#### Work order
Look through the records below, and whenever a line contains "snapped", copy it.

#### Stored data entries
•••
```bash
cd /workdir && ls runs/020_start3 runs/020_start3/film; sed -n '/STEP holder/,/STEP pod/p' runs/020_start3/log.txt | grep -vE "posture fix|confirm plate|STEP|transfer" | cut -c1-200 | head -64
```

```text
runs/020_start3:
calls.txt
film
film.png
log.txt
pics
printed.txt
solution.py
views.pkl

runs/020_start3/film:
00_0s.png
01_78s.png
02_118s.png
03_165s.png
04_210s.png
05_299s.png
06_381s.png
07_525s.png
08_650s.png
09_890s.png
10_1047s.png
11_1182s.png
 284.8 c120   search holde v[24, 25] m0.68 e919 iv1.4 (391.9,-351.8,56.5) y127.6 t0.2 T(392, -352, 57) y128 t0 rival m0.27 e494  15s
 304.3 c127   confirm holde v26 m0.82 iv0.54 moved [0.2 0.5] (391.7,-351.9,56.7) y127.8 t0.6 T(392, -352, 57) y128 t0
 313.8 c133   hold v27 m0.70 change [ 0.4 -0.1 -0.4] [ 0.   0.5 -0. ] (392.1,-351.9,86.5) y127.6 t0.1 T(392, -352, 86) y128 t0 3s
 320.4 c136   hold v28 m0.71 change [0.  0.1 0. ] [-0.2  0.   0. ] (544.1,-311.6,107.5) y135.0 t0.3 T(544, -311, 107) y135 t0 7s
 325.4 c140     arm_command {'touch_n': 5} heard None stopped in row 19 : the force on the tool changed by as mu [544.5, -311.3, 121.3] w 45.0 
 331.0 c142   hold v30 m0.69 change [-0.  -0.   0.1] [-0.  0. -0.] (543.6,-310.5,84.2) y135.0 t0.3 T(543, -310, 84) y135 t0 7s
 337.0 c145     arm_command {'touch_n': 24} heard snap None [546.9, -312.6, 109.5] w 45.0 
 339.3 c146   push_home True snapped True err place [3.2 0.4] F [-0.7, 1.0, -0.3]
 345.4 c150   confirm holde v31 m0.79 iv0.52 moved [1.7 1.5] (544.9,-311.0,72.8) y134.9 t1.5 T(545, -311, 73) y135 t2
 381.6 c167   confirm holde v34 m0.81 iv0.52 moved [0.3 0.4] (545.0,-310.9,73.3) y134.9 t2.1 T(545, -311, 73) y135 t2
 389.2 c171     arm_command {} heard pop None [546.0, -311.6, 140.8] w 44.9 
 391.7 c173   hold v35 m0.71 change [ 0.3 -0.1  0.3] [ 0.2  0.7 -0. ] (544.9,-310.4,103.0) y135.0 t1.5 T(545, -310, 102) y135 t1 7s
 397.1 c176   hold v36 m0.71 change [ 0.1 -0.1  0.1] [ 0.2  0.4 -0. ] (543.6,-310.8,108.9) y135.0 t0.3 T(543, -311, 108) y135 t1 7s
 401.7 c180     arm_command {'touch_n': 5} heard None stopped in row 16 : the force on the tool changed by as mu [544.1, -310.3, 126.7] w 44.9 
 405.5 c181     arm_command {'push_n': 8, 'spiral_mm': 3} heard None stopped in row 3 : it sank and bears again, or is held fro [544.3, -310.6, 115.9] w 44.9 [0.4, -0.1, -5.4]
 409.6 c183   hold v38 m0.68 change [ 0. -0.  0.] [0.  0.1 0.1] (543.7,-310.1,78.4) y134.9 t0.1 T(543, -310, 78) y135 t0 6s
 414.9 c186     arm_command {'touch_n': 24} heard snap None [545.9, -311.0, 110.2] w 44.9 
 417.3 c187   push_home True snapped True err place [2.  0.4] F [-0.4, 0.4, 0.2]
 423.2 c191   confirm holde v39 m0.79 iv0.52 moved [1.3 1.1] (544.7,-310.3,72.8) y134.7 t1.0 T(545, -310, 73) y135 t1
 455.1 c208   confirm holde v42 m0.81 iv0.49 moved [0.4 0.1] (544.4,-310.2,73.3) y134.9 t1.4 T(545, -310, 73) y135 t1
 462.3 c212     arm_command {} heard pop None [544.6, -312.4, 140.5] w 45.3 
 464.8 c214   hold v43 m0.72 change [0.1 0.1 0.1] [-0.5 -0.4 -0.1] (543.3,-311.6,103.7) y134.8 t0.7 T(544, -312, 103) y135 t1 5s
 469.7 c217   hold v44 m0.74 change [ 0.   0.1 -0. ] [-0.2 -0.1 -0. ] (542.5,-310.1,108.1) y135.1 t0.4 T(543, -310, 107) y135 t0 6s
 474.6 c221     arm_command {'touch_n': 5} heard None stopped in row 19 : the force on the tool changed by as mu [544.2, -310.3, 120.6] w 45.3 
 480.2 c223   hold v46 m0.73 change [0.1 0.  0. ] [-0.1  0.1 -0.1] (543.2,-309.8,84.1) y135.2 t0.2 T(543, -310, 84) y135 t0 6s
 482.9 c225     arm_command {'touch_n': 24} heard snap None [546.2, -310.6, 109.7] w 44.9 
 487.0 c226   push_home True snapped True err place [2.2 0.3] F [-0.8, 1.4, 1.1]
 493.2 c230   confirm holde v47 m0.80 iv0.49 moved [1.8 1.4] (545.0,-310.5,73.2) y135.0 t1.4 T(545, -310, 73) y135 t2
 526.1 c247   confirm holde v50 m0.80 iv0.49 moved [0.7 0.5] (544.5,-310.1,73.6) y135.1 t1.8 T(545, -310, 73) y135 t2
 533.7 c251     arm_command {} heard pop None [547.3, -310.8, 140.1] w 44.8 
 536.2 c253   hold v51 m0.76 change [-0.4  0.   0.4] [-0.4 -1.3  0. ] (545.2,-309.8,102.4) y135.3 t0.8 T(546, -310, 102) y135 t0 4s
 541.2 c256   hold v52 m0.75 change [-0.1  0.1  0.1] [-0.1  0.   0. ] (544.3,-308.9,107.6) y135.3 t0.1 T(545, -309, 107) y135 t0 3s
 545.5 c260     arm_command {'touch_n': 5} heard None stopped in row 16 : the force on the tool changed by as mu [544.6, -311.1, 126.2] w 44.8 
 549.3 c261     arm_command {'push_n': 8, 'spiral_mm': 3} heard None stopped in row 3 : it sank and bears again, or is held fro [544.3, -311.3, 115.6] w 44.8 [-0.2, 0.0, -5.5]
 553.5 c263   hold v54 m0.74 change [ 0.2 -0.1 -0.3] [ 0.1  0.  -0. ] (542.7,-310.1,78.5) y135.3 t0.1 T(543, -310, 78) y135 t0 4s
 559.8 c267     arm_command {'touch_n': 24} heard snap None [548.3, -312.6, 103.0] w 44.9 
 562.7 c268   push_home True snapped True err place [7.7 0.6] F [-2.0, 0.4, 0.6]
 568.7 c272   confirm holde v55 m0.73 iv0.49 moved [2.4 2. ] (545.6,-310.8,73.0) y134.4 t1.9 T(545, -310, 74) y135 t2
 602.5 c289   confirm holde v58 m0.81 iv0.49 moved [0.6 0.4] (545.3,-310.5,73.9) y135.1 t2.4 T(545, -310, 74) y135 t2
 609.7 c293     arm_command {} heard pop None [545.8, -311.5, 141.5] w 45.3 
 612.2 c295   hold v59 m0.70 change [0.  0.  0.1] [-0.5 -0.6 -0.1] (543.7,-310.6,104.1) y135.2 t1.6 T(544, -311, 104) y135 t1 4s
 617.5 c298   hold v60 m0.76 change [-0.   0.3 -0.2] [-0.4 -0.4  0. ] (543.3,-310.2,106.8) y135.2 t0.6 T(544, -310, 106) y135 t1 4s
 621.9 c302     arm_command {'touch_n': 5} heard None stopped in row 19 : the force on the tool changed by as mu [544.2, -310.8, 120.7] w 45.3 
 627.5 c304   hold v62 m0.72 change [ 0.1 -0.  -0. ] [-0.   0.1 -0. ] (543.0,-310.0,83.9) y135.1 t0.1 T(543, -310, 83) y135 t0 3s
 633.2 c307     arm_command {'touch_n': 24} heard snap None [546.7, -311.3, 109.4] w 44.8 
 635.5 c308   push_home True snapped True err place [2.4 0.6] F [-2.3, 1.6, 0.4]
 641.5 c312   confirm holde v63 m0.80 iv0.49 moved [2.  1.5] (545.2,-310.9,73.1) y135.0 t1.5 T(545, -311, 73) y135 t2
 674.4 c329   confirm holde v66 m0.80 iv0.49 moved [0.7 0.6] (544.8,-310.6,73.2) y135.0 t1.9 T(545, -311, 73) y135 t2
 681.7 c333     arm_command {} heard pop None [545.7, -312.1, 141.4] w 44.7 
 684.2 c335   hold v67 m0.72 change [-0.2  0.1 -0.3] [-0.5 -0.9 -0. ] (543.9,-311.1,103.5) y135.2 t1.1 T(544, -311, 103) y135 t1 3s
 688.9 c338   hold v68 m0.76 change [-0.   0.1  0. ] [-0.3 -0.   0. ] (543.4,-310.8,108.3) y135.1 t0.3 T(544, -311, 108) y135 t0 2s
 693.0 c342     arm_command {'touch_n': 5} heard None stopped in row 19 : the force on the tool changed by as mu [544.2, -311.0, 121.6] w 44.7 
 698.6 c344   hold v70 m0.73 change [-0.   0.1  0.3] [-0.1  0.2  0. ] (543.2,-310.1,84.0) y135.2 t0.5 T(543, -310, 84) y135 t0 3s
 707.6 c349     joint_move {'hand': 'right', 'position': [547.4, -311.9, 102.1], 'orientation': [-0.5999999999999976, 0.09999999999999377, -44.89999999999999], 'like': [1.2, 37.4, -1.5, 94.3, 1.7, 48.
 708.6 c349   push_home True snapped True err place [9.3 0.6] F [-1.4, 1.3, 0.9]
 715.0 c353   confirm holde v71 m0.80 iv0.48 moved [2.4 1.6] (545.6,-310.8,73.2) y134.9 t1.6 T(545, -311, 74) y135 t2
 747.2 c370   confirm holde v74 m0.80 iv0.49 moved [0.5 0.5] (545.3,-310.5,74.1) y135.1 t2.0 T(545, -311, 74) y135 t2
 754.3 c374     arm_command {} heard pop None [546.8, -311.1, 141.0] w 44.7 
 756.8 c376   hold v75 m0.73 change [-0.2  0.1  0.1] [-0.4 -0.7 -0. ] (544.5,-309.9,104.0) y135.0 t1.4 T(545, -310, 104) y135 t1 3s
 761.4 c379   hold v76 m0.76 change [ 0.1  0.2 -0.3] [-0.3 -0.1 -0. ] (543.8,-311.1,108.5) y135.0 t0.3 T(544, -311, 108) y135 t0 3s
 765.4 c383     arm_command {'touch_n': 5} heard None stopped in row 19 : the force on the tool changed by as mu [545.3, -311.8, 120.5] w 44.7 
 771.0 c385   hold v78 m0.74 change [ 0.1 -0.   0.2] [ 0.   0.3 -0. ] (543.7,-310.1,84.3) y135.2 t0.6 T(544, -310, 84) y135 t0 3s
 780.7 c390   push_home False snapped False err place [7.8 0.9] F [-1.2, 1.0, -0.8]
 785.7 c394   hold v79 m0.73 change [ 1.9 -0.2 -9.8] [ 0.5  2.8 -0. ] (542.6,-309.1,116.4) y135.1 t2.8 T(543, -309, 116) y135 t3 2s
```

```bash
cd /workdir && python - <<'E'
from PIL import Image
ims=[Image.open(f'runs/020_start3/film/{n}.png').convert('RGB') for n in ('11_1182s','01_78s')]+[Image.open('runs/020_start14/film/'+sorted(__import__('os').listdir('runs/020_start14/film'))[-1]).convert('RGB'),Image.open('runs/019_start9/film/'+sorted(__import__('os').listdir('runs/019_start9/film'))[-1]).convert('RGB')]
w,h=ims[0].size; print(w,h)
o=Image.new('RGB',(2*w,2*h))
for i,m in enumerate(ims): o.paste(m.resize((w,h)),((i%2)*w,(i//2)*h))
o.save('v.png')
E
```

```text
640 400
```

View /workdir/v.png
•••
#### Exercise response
 339.3 c146   push_home True snapped True err place [3.2 0.4] F [-0.7, 1.0, -0.3]
 417.3 c187   push_home True snapped True err place [2.  0.4] F [-0.4, 0.4, 0.2]
 487.0 c226   push_home True snapped True err place [2.2 0.3] F [-0.8, 1.4, 1.1]
 562.7 c268   push_home True snapped True err place [7.7 0.6] F [-2.0, 0.4, 0.6]
 635.5 c308   push_home True snapped True err place [2.4 0.6] F [-2.3, 1.6, 0.4]
 708.6 c349   push_home True snapped True err place [9.3 0.6] F [-1.4, 1.3, 0.9]
 780.7 c390   push_home False snapped False err place [7.8 0.9] F [-1.2, 1.0, -0.8]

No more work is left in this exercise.